Computers and humans communicate in order to gain information about the state of the world around them, and to be able to determine how to act in the future. Effective communication relies on large shared context between the communicating parties: Such shared context tells the communicating agents how to compress information, how to overcome noise in communication channels and how to interpret the messages so as to be able to act based on them. To this date however almost all designed systems assume this context is shared perfectly by the communicating agents --- and any violation leads to a breakdown in communication (devices don't print, emails can't be opened etc.) Is it possible to design reliable communication protocols that don't assume such perfect synchronization between sender and receiver?
In this talk we will describe some of our attempts to build theoretical models of communication when communicating players are uncertain about different aspects of the context. Depending on the time available we will show how:
1) Data can be compressed even when sender and receiver are not in agreement on the prior from which the data is sampled.
2) Probabilistic Communication strategies can be implemented even when sender and receiver don't share the randomness perfectly.
3) Players learn to coordinate on future actions (under mild conditions) even in the absence of prior understanding of each other's future plans.
Based on joint works with Brendan Juba (Washington U.), Oded Goldreich (Weizmann), Adam Kalai (MSR), Sanjeev Khanna (U. Penn.), Elad Haramaty (Technion), Clement Canonne (Columbia), Venkatesan Guruswami (CMU), Raghu Meka (UCLA), and Jacob Leshno (Columbia).
Madhu Sudan got his Bachelors degree from IIT Delhi in 1987 and his Ph.D. from UC Berkeley in 1992. From 1992-1997 he was a Research Staff Member at IBM's Thomas J. Watson Research Center. In 1997 he joined the faculty at MIT, where among other roles he served as an Associate Director of MIT's CSAIL from 2007-2009. In 2009, Madhu Sudan joined Microsoft Research at their New England Research Center as a Principal Researcher. He continues to be an Adjunct Professor at MIT.

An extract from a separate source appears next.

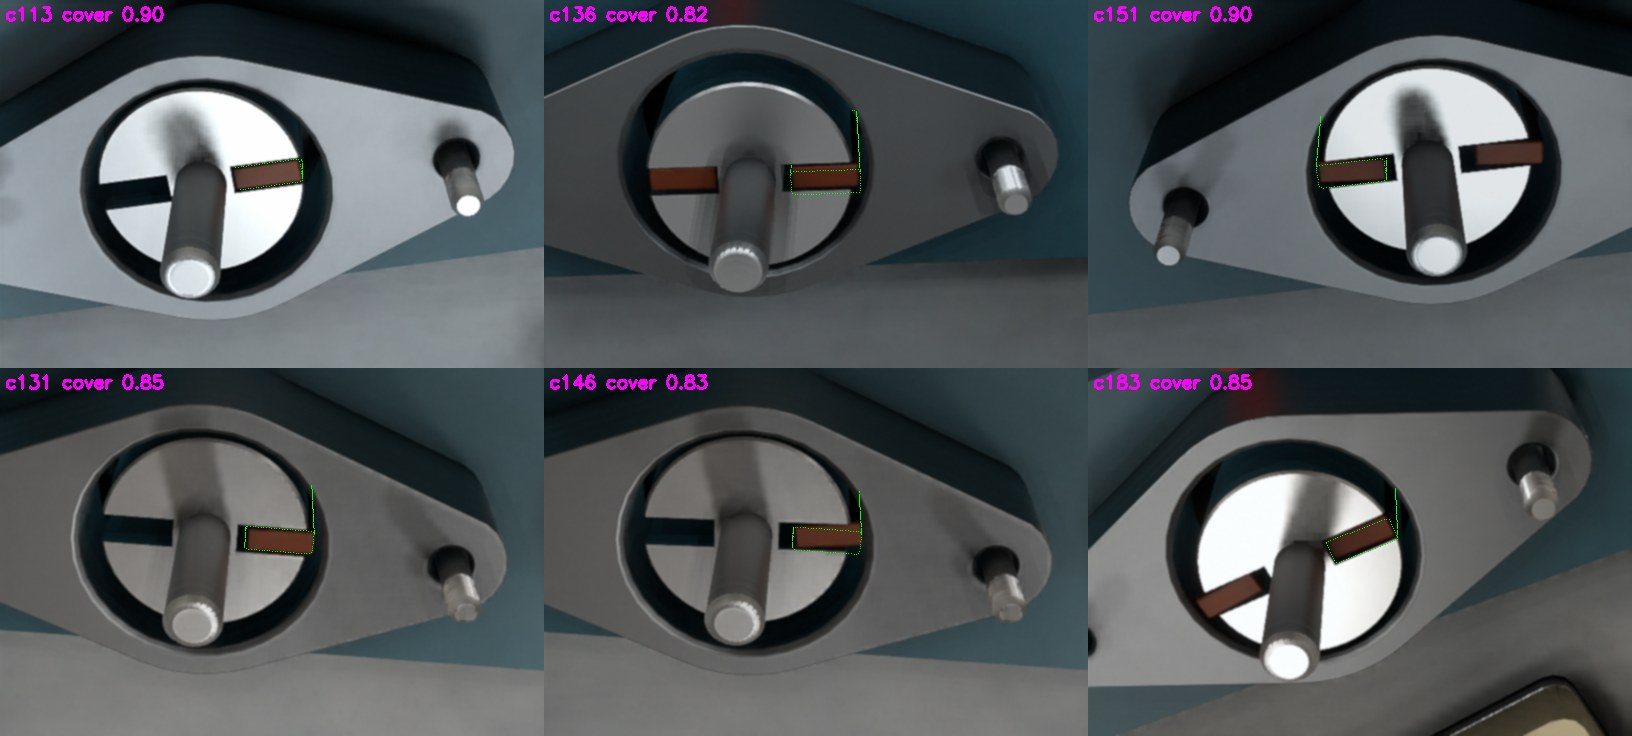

Madhu Sudan's research lies in the fields of computational complexity theory, algorithms and reliable communcation. He is best known for his works on probabilistic checking of proofs, and on the design of list-decoding algorithms for error-correcting codes. His current research interests include semantic communication and property testing. In 2002, Madhu Sudan was awarded the Nevanlinna Prize, for outstanding contributions to the mathematics of computer science, at the International Congress of Mathematicians in Beijing.